During a simulation in which CDFEM element death is active, one can roughly monitor the extent of element death by observing the number of unknowns in the nonlinear solution step portion of the log file.

Note

As state above, the content of the line beginning with * Matrix:Solver: contains the number of unknowns on processor 0, but changes on processors other than rank 0 are not recorded in the log file.

Visualization of a model with CDFEM element death is straightforward since a clear distinction is made between the element blocks in the original mesh and the “death” part. Hence one can proceed in the same way as the original mesh.

4.4.8.3. General Death Syntax

Death criteria can be expressed in terms of any internal field.

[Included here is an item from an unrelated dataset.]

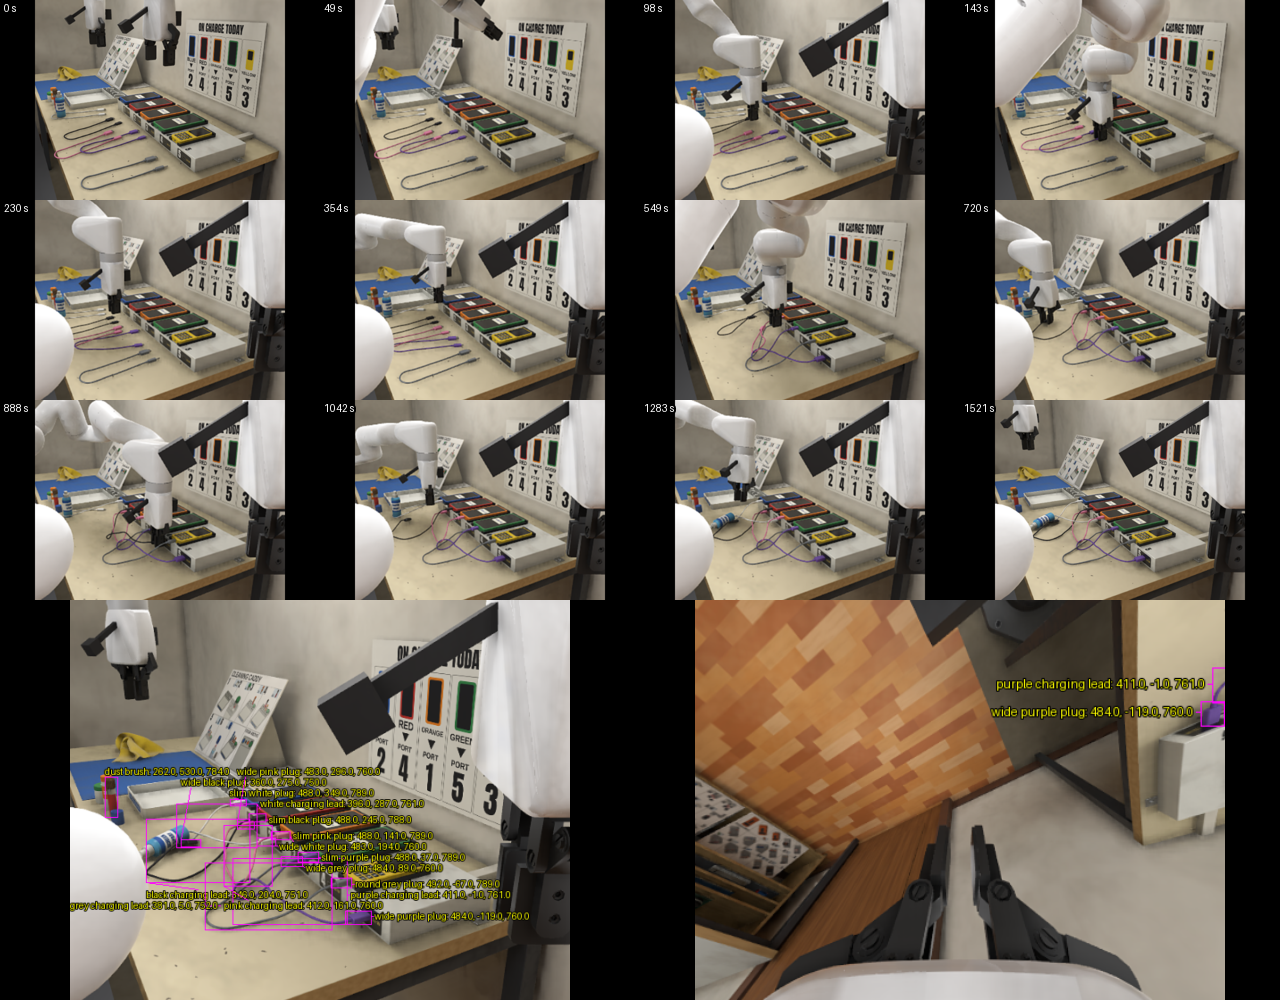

As an example, a standard element death command block named criteria DEATH_TEMP8 based upon the average nodal temperature solution on BLOCK_3 exceeding temperature of 322 K might be defined as:

# Scope: Sierra > Procedure > Aria Region
Begin Element Death death_temp8
  add volume block_3
  Criterion is Avg nodal value of solution->Temperature > 322.0
End

The equivalent syntax for CDFEM death differs only in the command block specification, Begin CDFEM death death_temp8.

# Scope: Sierra > Procedure > Aria Region
Begin CDFEM Death death_temp8
  add volume block_3
  Criterion is Avg nodal value of solution->Temperature > 322.0
End

As elements are deactivated, elements that were previously internal can become exposed as external surfaces. For consistent applications of boundary conditions, the interface between the active and inactive elements is captured in a surface part named surface_<DEATHNAME> e.g. surface_death_temp8. As an example, with standard element death a flux boundary condition applied to the surface of a block with element death occurring can be achieved with

# Scope: Sierra > Procedure > Aria Region
Begin Heat Flux Boundary Condition X-face
  Add Surface surface_4
  Add Surface surface_death_temp8
  Flux = 100.
End

where the addition of Add Surface surface_death_temp8 ensures that the boundary condition surface is continually updated.

Note

Element death impacts the existence of the element in all physics defined in the Aria Region. In problems defined with segregated physics, then, the element death behavior must be defined outside the scope of any Equation System.

In most cases the element death criteria will be evaluated based upon values computed within Aria. Here the death criteria are evaluated at the end of a solution step. With standard element death, it is also possible to evaluate the criteria based upon externally supplied “transfer” variables. In this case one can force the death criteria to be evaluated at the beginning of time step using the Transfer Element Death command line.